Mr MacMaster brusquely waves away the thanks, opens his paper.
The man pulls the smooth newspapers up the bed. Scooping up the change he examines the size, shape and colour of the coins. None are familiar. He unfolds the smaller of the two newspapers, reads its front page, studies the large photograph of a man said to be arriving at Heathrow yesterday.
"Ring any bells?" Mr MacMaster has been watching him.
"Vaguely," the man opens the paper, glances over the heavy print within, more big headlines, more photographs, "Nothing specific though."

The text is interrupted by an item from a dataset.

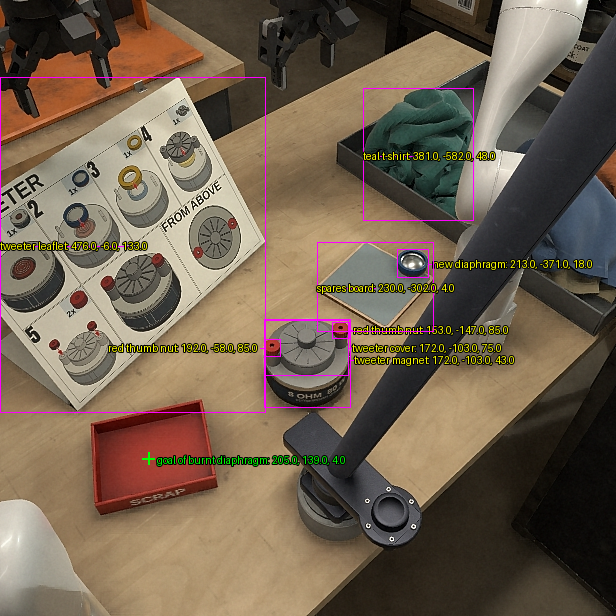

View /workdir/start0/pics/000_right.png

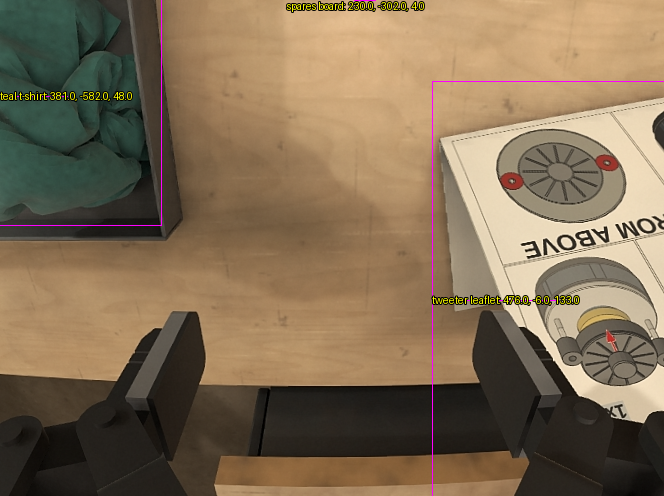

"If you use words like specific," Mr MacMaster laughs," better try the Guardian. If that's no use, get the Sun and Telegraph tomorrow."
"Sun and Telegraph," the man soberly nods, returns to his reading. He reads every item, even the advertisements and the cartoon strips. All in the newspapers is new, and yet it is also familiar in that not one item surprises him. The hysterical headlines, the stories of hostages, of bombs, murders, crashes, famines... All is as before. Before? He becomes aware that the day nurses have arrived, lays aside the newspaper when his breakfast is placed in front of him. And that too is familiarly new. He samples and enjoys the cereal and the yellow fruit juice, but a wet yellow-grey lump called scrambled egg he discovers to be, in texture and taste, both unpalatable and indigestible.

Voice Off. The greater the unlikelihood of something happening the more significant will be its effect.